Alex, another main character, is in love with alien Michael and Alex’s father is a high ranking officer in the Air Force working in a top secret area of Area 51. He thought he could beat the gayness out of his son and that plot line thickens in unexpected ways. At one point Alex says about a secret prison where alien survivors from the crash of '47 have been used as lab rats: “You just watched your government blow up a building filled with elderly people. Your brain is trying to justify the slaughter so that your government can be right. We want to believe that we’re safe, that goodness prevails. That’s the coldest reality about war. Sometimes you’re just doing what you’re told, and all of a sudden, things are burning, people are screaming, and then you look around and you realize that the evil is you.”

In one scene Alex says to a random guy in a bar, “I cannot tell you how badly I want to be done with this frickin’ closet” and the guy replies, “But you’re not. And that’s okay. Really. Listen, if that voice in your head ever shuts up, give me a call. Because between you and me, making out with a hot guy in public is only made hotter when it pisses off all the bigots and homophobes.” Oh, and did I mention that factions in the series are working on a viral weapon that, if dropped in heavily populated areas, would only kill people with certain DNA sequencing? Let that sink in...genocide of whole races or sexual deviants or medical deficiencies. The ethics of DNA bio-engineering research is also a theme that peaks my interest.

Grieving over loved ones also has a big part in the plot twists and Liz says something that a few widows, I’m sure, could identify with: “There are five stages of grief. Denial is first, but we’re way past that. The second stage is anger. I haven’t hit stage three yet. In fact, I may never get there because, to be honest, rage feels a lot better than sadness. This anger has become my best friend. It’s my fuel; it’s my armor.”

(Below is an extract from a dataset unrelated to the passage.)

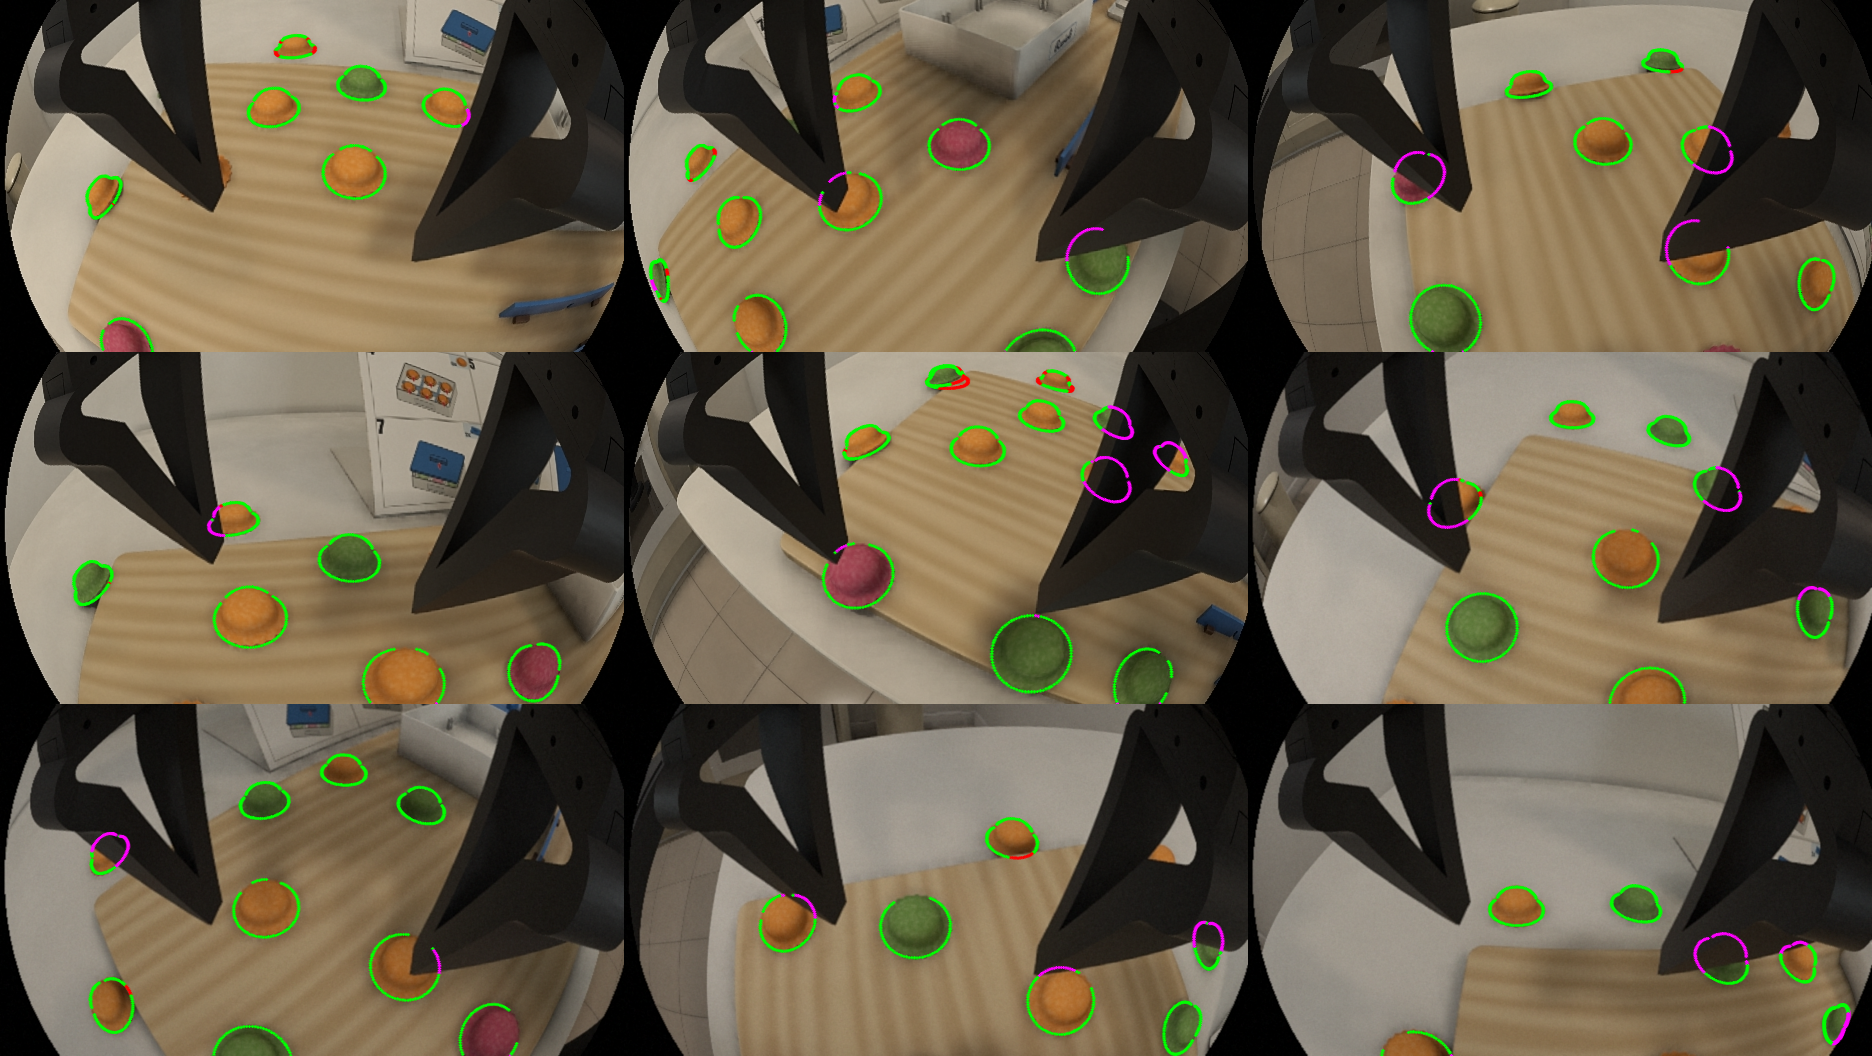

And having cut my reading teeth on romance novels I’d be remiss if I didn’t end this post with a romantic quote said by Max to Liz, a  research scientist, after she says he doesn’t know the real her enough to love her: “You are overly defensive and you’re sometimes selfish, and you are always muttering in Spanish like you think it’s some secret language that no one understands. But, hello, we are in New Mexico. We all speak Spanish. You always have to convince everyone that you are the smartest one in the room like we don’t already know. You think your sister was hard to love and so you think by being perfect and being the smartest that you are easier to love, easier for your mom, easier for your dad. But you are not perfect; I see your faults and I love you. Easily.” 

All fiction asks the reader or viewer to suspend their disbelief and Roswell, New Mexico is a big ask. It won’t be for everyone but if you’re into sci-fi you might want to give it a try. It’s deep, fast-paced, addictive and is filled with interesting characters, story lines and plot twists. A fourth season is coming and I can't wait. ©

Footnote: Quotes are all from Basic Stuff. (A pop culture online magazine.)